An image is represented as a two-dimentional array of coefficients, each coefficient representing the brightness level in that point. When looking from a higher perspective, we can't differentiate between coefficients as more important ones, and lesser important ones. But thinking more intuitively, we can. Most natural images have smooth colour variations, with the fine details being represented as sharp edges in between the smooth variations. Technically, the smooth variations in colour can be termed as low frequency variations and the sharp variations as high frequency variations.

The low frequency components (smooth variations) constitute the base of an image, and the high frequency components (the edges which give the detail) add upon them to refine the image, thereby giving a detailed image. Hence, the smooth variations are demanding more importance than the details. 

Separating the smooth variations and details of the image can be done in many ways. One such way is the decomposition of the image using a Discrete Wavelet Transform (DWT). 

The DWT of an image

The procedure goes like this. A low pass filter and a high pass filter are chosen, such that they exactly halve the frequency range between themselves. This filter pair is called the Analysis Filter pair. First, the low pass filter is applied for each row of data, thereby getting the low frequency components of the row. But since the lpf is a half band filter, the output data contains frequencies only in the first half of the original frequency range. So, by Shannon's Sampling Theorem, they can be subsampled by two, so that the output data now contains only half the original number of samples. Now, the high pass filter is applied for the same row of data, and similarly the high pass components are separated, and placed by the side of the low pass components. This procedure is done for all rows.

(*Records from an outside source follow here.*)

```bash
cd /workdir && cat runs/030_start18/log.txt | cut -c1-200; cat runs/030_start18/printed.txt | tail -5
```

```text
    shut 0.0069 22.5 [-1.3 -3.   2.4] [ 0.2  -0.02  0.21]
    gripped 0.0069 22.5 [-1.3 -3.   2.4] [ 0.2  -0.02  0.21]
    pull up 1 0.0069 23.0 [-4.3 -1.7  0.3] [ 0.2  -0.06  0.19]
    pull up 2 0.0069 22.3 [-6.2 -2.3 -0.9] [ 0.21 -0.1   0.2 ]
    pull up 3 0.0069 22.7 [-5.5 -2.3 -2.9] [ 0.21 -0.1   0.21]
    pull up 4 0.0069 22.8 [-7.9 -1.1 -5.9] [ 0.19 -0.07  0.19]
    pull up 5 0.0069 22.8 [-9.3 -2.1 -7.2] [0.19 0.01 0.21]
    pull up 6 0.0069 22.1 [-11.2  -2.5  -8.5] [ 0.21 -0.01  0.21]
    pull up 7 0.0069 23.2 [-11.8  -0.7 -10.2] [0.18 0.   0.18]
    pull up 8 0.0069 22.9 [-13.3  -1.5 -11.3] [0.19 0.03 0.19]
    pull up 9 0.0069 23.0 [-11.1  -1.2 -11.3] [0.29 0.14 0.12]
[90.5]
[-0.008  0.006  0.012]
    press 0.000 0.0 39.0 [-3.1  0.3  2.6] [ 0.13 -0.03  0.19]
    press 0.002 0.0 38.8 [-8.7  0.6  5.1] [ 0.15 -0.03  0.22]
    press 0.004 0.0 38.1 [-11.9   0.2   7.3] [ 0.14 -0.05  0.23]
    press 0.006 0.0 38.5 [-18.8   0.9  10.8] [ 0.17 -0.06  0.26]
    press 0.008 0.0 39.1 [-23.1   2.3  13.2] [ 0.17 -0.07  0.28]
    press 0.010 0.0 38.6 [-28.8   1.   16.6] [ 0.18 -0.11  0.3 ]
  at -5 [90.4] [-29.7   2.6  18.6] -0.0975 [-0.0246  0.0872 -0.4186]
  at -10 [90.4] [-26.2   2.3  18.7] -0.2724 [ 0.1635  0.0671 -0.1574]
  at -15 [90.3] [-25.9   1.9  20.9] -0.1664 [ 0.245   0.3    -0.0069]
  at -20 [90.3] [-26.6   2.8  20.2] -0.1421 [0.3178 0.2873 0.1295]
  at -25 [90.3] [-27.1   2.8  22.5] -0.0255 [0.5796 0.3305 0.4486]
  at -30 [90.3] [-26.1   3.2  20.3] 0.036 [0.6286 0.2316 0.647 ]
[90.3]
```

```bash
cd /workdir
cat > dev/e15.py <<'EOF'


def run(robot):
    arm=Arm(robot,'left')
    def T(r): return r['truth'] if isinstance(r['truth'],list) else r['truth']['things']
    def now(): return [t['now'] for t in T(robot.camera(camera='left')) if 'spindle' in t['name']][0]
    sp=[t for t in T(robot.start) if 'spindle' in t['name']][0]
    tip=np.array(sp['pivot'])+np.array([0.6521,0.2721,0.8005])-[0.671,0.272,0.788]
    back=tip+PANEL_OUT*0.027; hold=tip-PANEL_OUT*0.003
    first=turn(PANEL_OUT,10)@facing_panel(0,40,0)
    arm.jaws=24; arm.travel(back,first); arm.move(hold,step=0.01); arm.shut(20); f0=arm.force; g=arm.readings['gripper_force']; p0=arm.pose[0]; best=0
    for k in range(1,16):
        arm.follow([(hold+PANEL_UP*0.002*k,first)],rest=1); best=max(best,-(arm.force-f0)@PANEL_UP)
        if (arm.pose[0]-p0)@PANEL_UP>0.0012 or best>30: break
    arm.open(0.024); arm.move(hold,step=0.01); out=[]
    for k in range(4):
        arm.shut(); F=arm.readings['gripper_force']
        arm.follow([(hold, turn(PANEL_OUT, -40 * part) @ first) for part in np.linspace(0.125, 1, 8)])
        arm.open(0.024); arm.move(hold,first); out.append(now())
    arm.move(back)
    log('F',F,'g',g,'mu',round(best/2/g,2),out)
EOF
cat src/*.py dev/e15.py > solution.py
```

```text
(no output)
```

Next, the filtering is done for each column of the intermediate data. The resulting two-dimensional array of coefficients contains four bands of data, each labelled as LL (low-low), HL (high-low), LH (low-high) and HH (high-high). The LL band can be decomposed once again in the same manner, thereby producing even more subbands. This can be done upto any level, thereby resulting in a pyramidal decomposition as shown below.

Fig 1. Pyramidal Decomposition of an Image

As mentioned above, the LL band at the highest level can be classified as most important, and the other 'detail' bands can be classified as of lesser importance, with the degree of importance decreasing from the top of the pyramid to the bands at the bottom.

Fig 2. The three layer decomposition of the 'Lena' image.

The Inverse DWT of an image

Just as a forward transform to used to separate the image data into various classes of importance, a reverse transform is used to reassemble the various classes of data into a reconstructed image. A pair of high pass and low pass filters are used here also. This filter pair is called the Synthesis Filter pair. The filtering procedure is just the opposite - we start from the topmost level, apply the filters columnwise first and then rowwise, and proceed to the next level, till we reach the first level.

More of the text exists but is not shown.